Forced labor. Involuntary domestic servitude. Sex trafficking. They’re all aspects of modern slavery. The FBI calls such human trafficking the third largest criminal activity in the world. It affects thousands of men, women and children every year in the United States and millions worldwide, and its complexity requires comprehensive data to inform solutions.

Since 2003, Abt Associates has provided needed evidence to policymakers and other stakeholders. We work with federal funding agencies, survivors, researchers and practitioners in health, justice and social services. We help them understand issues that trafficking survivors and anti-trafficking programs face.
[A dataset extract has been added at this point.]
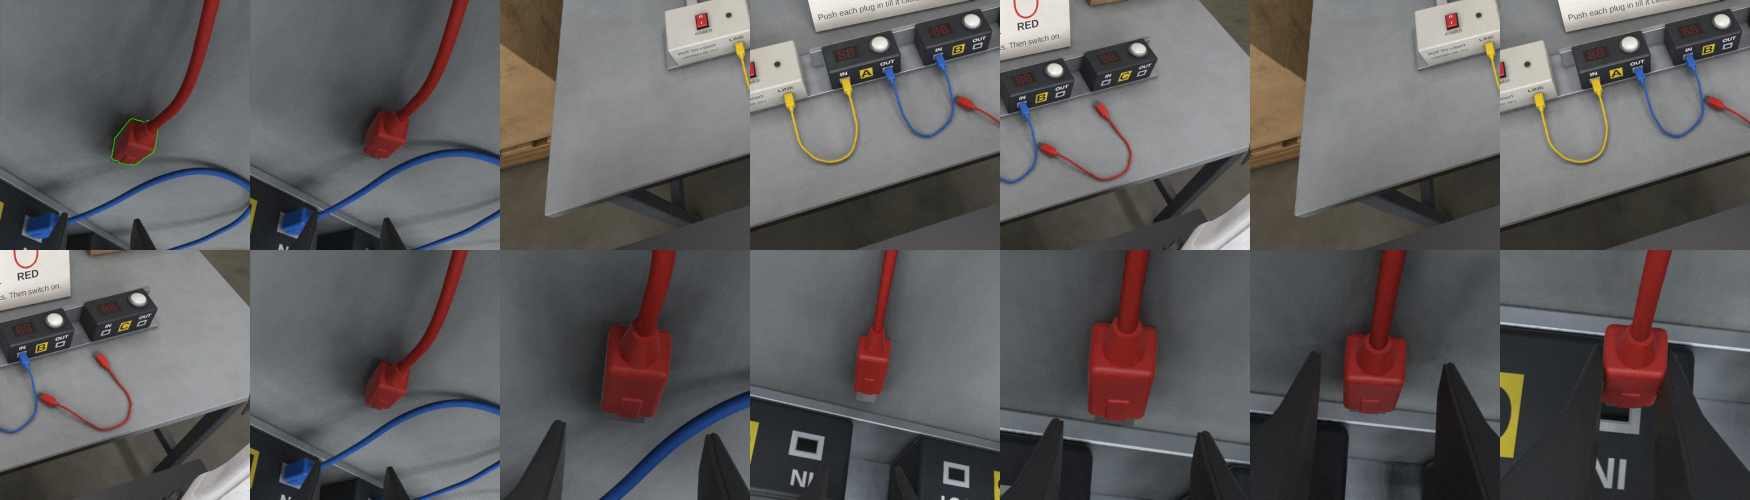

Our ongoing research agenda uses a range of qualitative and quantitative methods to address human trafficking offenders, victims, justice system responses and prevalence estimation:

  • Development and testing of a methodology for producing valid estimates of human trafficking prevalence using surveys in shelters, emergency medical facilities and jails
  • Examination of all federal human trafficking cases, from investigation through prosecution, sentencing and incarceration.
  • Examination of the structure and operations of criminal enterprises.
  • Assessment of the motivations and risk mitigation strategies of individual human traffickers through analysis of administrative data, narrative case records and interviews with convicted offenders.
  • Evaluation of the impact of a program designed to prevent sex trafficking by arresting and educating offenders, and using the fees they pay to fund victim service programs.
  • A national survey examining law enforcement agency awareness of local human trafficking activity.
     
bukola oriola
“We need to continually put in the forefront human trafficking awareness this month and every month because we know victims could be anyone, including our neighbors, friends and coworkers,” says Oriola, a human trafficking survivor.

Abt developed the Demand Forum website for the National Institute of Justice. The site documents sex trafficking and prostitution prevention interventions used in more than 1,600 U.S. communities.

We also partner with The Enitan Story (TES), a survivor-led human trafficking organization led by Bukola Oriola, a member of the US Advisory Council on Human Trafficking. The Office of Victims of Crime funds a grant for TES through the Minnesota Department of Health to integrate labor trafficking into the state’s Safe Harbor program. The program provides services for employment and life skills that are culturally relevant and trauma-informed. Through this grant, TES will conduct in-depth, community-based outreach to identify labor-trafficking victims, assess their needs, and coordinate referrals.